Cities and Ambition and EA
Paul Graham has an essay ‘Cities and Ambition’ where he talks about cities and ambition.
Great cities attract ambitious people. You can sense it when you walk around one. In a hundred subtle ways, the city sends you a message: you could do more; you should try harder.
Cities have messages, things they are saying you should do or ways you should be. Eg. according to Paul Graham, the message in Cambridge/ Boston is you should be smarter, in Silicon Valley it’s you should be more powerful, in Paris it’s do things with style.
I’ve found this an interesting lens for viewing EA—eg. seeing EA as a ‘city’.

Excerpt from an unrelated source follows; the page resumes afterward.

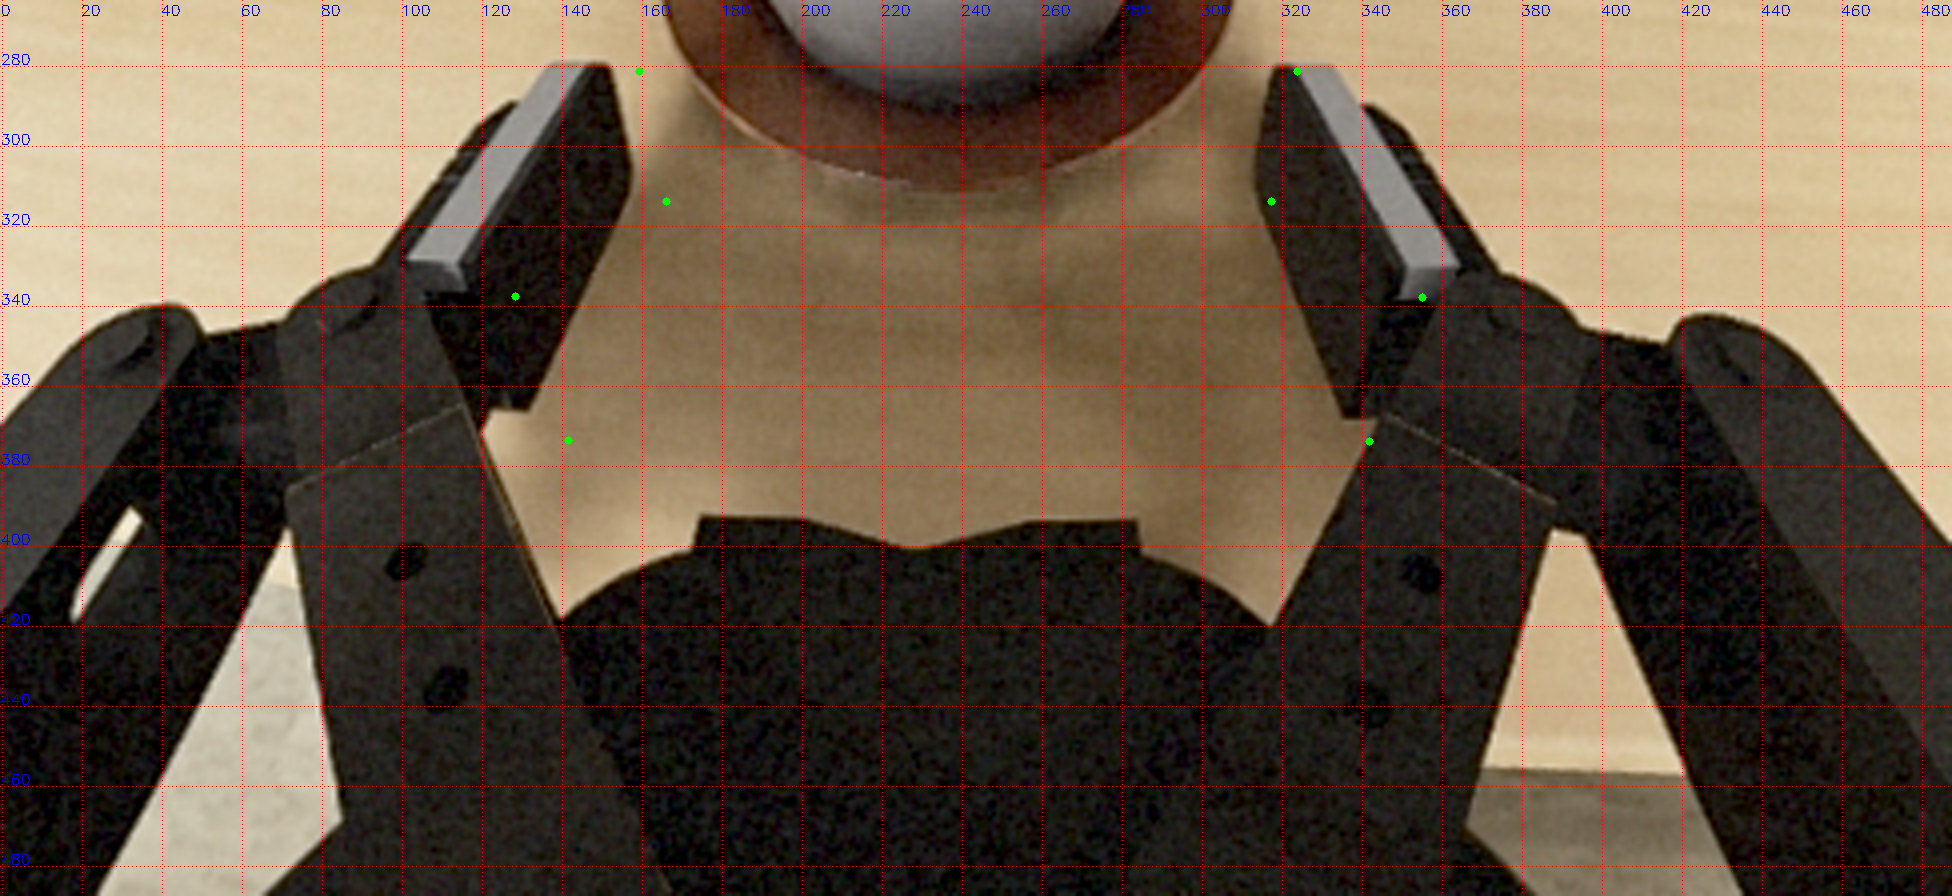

EA Criticism and EA as a City
Quote from the 80,000 Hours newsletter
This is one kind of EA criticism. There’s another, pretty different kind of criticism, which is criticism of EA as a city. Eg. is EA a good place to live? What are the messages that EA sends to it’s inhabitants? Are they good messages?
Another way of getting at this distinction: critiquing EA ideas vs. EA culture.
I have some criticisms of/ beefs with/ constructive feedback for EA which I’ve procrastinated writing for a long time/ felt a bit stuck on. One of the (charitable) reasons for my procrastination, is, I think, that I’ve been trying to critique EA as a theory, but actually what I want to critique is more EA as a city. A bad analogy: Like someone living in New York, not really liking the vibe, and aiming to understand or communicate this by writing a long google doc about New York’s policies.